Der, im öffentlichen Bereich tätige, Kläger übernahm kommissarisch neben seinen ohnehin bestehenden Aufgaben eine weitere Leitungsfunktion. (Ltr. Gesundheitsamt). Er verfolgte einen Mehrvergütungsanspruch über 126.000 EUR mit dem Argument, er habe parallel zwei Stellen ausgeübt und 80 Stunden pro Wochen gearbeitet. Das BAG verneint dies. Es komme auch keine Vergütung unter dem Aspekt der Mehrarbeit nach § 612 BGB in Betracht. Eine wichtige Feststellung des BAG ist insofern, dass § 612 BGB nicht nur Anspruchsgrundlage für quantitative Mehrarbeit, also Überstunden darstellt, sondern auch für qualitative Mehrarbeit, das heißt höherwertige Tätigkeit. Dies deshalb, weil der Arbeitnehmer für die Vergütung des Arbeitsvertrags auch nur die, im Arbeitsvertrag vereinbarte Tätigkeit schuldet. Das BAG lehnt hier eine qualitative Mehrarbeitsvergütung ab, weil der Kläger ohnehin schon in die höchste Entgeltgruppe nach TVöD eingruppiert war. Deshalb könnte der Kläger auch für die höherwertige Tätigkeit keine höhere Vergütung erreichen, weil er bereits die übliche Vergütung für diese höherwertige Tätigkeit erhielt. UNSERES ERACHTENS IST DIESE FRAGE AUßERHALB VON TARIFLICHEN EINGRUPPIERUNGSSYSTEMEN ANDERS ZU BEURTEILEN. Auch qualitativ sah das BAG keinen Mehrarbeitsanspruch als gegeben an, weil kein ausreichender Sachvertag zu den konkreten Überstunden geleistet wurde. Im Regelfall gelingt es dem Arbeitnehmer nur schwer, Überstunden konkret darzulegen und zu beweisen, obwohl das BAG zwischenzeitlich einige Erleichterungen zugelassen hat. Es genügt der Vortrag, an welchen Tagen der Mitarbeiter von wann bis wann Arbeit geleistet hat oder sich auf Anweisung des Arbeitsgebers Arbeit bereitgehalten hat.

3.2. BAG vom 19.11.2015: Anrechnung Praktikum auf Probezeit?

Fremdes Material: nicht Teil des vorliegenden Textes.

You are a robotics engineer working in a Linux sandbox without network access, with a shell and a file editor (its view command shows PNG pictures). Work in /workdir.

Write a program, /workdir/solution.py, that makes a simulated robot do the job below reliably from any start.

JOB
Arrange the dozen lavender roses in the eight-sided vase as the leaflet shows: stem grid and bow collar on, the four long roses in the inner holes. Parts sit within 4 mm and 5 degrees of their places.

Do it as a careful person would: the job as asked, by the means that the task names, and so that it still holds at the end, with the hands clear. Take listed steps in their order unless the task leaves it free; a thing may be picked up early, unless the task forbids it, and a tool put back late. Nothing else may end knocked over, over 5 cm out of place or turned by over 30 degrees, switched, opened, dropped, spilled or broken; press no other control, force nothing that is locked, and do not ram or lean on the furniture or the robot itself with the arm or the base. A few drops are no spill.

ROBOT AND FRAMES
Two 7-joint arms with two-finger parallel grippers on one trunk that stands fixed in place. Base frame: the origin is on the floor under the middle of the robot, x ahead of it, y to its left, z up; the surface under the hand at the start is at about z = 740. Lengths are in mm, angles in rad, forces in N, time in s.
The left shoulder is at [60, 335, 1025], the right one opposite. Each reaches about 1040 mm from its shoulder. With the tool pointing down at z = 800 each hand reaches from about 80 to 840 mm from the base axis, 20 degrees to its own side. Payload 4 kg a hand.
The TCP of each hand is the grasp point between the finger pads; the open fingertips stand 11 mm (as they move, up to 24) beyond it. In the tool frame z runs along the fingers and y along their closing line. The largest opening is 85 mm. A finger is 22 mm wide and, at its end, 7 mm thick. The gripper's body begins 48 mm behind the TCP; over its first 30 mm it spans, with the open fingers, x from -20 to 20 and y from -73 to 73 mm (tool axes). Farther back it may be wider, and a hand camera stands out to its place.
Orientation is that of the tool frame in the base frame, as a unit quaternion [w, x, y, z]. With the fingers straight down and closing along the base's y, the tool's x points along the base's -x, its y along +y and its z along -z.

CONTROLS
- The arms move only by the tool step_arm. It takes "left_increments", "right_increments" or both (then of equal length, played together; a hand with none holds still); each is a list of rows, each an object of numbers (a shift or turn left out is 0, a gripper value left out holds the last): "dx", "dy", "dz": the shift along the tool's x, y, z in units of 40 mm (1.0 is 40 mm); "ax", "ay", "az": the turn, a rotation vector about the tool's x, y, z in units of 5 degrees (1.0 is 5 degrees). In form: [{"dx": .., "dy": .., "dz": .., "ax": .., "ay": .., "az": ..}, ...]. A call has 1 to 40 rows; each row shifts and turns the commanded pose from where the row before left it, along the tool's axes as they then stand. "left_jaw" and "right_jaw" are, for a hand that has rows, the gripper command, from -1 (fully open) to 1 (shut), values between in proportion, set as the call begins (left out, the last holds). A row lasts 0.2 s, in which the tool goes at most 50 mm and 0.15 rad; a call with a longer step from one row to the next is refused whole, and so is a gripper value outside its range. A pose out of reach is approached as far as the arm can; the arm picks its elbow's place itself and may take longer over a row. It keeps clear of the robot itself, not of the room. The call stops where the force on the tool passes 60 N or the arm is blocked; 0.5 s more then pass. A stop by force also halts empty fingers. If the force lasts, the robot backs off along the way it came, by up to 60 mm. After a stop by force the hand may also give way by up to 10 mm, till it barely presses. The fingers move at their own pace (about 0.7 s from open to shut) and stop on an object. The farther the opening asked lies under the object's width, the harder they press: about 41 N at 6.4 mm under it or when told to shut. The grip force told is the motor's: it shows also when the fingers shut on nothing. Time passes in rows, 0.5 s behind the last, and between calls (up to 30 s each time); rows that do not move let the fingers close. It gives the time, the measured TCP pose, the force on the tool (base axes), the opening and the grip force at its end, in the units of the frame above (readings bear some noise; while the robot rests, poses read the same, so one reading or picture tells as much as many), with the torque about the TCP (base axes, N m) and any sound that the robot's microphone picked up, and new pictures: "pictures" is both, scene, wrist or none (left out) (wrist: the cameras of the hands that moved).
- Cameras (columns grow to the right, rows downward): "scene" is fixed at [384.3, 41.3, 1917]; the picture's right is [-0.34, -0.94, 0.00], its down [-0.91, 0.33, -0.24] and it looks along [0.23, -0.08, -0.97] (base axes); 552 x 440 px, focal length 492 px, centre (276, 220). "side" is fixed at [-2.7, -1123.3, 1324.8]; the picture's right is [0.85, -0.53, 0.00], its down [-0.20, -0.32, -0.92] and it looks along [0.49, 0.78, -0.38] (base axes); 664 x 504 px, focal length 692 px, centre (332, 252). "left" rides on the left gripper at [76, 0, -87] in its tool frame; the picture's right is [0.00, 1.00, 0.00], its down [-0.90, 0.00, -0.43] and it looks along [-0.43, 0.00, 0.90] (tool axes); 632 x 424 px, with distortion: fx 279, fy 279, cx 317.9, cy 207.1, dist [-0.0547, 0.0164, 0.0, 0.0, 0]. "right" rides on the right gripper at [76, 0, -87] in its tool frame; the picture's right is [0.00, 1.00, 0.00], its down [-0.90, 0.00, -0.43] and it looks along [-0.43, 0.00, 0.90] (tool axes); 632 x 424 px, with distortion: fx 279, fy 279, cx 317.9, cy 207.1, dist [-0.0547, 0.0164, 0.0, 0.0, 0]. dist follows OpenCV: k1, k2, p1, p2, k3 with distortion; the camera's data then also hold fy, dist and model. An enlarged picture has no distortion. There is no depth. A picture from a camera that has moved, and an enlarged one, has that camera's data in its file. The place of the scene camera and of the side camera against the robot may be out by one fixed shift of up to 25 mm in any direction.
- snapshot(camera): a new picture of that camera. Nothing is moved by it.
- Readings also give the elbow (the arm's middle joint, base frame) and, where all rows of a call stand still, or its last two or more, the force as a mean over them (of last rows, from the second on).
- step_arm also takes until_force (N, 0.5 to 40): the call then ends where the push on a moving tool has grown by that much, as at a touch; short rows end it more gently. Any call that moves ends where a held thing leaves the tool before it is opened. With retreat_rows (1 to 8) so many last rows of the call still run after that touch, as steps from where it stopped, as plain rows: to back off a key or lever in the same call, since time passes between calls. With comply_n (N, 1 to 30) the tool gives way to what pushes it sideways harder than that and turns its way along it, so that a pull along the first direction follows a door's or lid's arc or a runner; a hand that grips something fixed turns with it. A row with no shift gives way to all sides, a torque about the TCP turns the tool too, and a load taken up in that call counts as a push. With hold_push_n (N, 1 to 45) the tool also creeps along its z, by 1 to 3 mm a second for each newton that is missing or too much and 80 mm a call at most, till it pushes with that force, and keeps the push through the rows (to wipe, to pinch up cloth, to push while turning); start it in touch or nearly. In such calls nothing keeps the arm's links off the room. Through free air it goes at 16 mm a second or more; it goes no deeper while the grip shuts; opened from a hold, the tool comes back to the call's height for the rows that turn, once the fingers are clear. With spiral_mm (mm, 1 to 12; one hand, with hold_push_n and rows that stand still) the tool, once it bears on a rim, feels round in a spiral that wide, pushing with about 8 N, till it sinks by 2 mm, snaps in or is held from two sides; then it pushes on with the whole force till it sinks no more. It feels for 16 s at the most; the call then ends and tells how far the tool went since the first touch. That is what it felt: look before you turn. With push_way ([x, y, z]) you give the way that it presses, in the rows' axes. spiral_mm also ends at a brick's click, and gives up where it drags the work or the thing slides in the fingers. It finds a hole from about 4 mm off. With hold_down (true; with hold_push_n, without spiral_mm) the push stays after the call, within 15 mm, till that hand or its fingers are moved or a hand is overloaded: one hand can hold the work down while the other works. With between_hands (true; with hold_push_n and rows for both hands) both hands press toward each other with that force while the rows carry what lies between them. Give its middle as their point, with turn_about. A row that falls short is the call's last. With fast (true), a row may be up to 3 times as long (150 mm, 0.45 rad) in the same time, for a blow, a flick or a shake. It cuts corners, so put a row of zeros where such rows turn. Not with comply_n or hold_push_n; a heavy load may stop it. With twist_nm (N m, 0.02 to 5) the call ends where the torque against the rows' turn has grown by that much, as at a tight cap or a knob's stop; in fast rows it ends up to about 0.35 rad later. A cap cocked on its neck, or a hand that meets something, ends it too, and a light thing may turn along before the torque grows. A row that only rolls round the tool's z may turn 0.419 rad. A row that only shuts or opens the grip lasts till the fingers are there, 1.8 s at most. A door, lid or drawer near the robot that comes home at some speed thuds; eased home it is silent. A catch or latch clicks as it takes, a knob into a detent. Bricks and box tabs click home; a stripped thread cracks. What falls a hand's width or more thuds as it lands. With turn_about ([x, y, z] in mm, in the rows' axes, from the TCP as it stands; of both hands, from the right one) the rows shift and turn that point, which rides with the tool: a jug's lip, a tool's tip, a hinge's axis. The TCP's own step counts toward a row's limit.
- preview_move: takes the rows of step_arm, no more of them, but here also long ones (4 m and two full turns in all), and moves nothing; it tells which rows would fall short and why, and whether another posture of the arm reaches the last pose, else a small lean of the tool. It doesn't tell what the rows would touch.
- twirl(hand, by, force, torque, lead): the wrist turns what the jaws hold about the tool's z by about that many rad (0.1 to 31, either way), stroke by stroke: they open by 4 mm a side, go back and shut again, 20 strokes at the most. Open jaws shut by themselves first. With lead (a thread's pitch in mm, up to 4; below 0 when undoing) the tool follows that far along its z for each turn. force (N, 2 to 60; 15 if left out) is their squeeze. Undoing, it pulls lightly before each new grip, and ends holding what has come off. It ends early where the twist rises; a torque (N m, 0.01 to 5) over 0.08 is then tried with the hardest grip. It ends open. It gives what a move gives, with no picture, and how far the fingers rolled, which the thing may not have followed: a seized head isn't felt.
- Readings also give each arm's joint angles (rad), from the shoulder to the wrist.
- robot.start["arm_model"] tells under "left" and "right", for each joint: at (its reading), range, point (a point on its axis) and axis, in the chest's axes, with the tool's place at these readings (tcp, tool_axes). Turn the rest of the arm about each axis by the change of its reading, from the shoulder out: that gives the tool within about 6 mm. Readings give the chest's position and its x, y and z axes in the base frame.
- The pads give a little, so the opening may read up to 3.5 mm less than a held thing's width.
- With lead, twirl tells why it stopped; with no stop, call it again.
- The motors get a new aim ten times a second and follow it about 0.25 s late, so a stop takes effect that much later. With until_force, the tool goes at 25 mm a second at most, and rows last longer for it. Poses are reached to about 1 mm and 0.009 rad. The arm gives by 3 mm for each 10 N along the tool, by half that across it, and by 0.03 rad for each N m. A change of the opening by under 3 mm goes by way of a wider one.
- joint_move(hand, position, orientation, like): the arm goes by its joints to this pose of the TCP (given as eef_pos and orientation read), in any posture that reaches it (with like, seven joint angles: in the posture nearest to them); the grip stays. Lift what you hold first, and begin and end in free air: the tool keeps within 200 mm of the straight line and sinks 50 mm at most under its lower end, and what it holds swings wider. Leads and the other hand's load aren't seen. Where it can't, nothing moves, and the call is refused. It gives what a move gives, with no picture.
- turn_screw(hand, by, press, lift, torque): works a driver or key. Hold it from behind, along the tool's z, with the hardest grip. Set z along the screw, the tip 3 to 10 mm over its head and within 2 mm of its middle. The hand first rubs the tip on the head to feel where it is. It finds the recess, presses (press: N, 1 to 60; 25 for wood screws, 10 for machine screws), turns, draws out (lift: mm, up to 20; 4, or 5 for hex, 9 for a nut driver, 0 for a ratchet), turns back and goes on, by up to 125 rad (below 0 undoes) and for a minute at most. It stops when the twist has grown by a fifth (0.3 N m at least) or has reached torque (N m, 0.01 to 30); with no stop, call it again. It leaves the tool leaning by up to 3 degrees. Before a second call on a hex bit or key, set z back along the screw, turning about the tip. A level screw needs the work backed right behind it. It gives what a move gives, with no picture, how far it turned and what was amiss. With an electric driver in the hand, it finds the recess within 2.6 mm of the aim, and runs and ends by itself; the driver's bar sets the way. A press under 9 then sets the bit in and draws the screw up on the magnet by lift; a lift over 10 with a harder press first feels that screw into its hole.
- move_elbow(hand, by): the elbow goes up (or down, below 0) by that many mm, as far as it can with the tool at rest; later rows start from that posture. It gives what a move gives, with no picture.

Das BAG hatte zu entscheiden, ob ein vorhergehendes Praktikum auf die Probezeit, hier auf die Probezeit der Berufsausbildung anzurechnen ist. Sachliches Argument wäre, dass die Erprobung ja bereit teilweise erfolgt sei. Das Unternehmen kündigte während der Probezeit des Azubis. Der Azubi argumentierte, die Kündigung sei erst nach Ablauf der Probezeit erklärt worden, das Ausbildungsverhältnis sei mit dem vorrausgehenden Praktikum zusammen zu rechnen, damit sei die maximale Probezeit von vier Monate Probezeit bereits verstrichen, zudem bestehe eine Identität der Tätigkeiten. Er sei daher faktisch schon seit acht Monaten erprobt. Das BAG stützt sich maßgeblich auf die Vorschrift des § 20 BBiG wonach der rechtliche Bestand des Ausbildungsverhältnisses entscheidend ist, nicht, ob vorhergehende Vertragsverhältnisse bestanden. Einen solchen Vorbehalt enthält § 20 BBiG nicht, im Unterscheid beispielsweise zu § 14 TzBfG. Damit ist allein die, nach dem Ausbildungsvertrag vereinbarte Probezeit maßgeblich.

3.3. BAG vom 08.07.2015: Bezugnahmeklausel auf Tarif = Tarifgehalt?
Im Arbeitsvertrag war die Bezugnahme auf Tarifverträge vereinbart, wonach ein „Tarifgehalt 1.600,10 EUR“ gezahlt werde. Darüber hinaus ist die Rede von übertariflichen Bezügen und deren Anrechnungen bei Tarifsteigerungen. Eine unmittelbare Tarifbindung auf Grund Mitgliedschaft im Arbeitgeberverband und Gewerkschaft bestand nicht. Die Mitarbeiterin begehrte trotzdem die Zahlung von Tariferhöhungen. BAG gab dem statt. Das LAG hatte noch angenommen, der Arbeitsvertrag verweise auf Tarif in der zuletzt gültigen Fassung, also zur Zeit des Vertragsschlusses im Jahre 2002. Das BAG zum abweichenden Ergebnis. Es knüpfte zunächst an die wörtliche Auslegung der Begriffe „Tarifgehalt und übertarifliche Zulagen“ an. Hier könne der Arbeitnehmer redlicher Weise davon ausgehen, dass das Gehalt für die Dauer des Arbeitsverhältnisses nicht statisch sei, sondern sich an der Gehaltsentwicklung der Tarife orientiere. Will der Arbeitgeber dies vermeiden, muss er deutlich zum Ausdruck bringen, dass das vereinbarte Entgelt sich ausschließlich nach der konkret bezifferten Parteivereinbarung richten soll. Nach unserer Erfahrung existieren noch zahlreiche Altarbeitsverträge, welche einen entsprechenden Verweis auf tarifliche Entgeltbestimmungen enthalten. Bei Neuabschlüssen oder Änderungen sollte deren Reichweite klargestellt werden.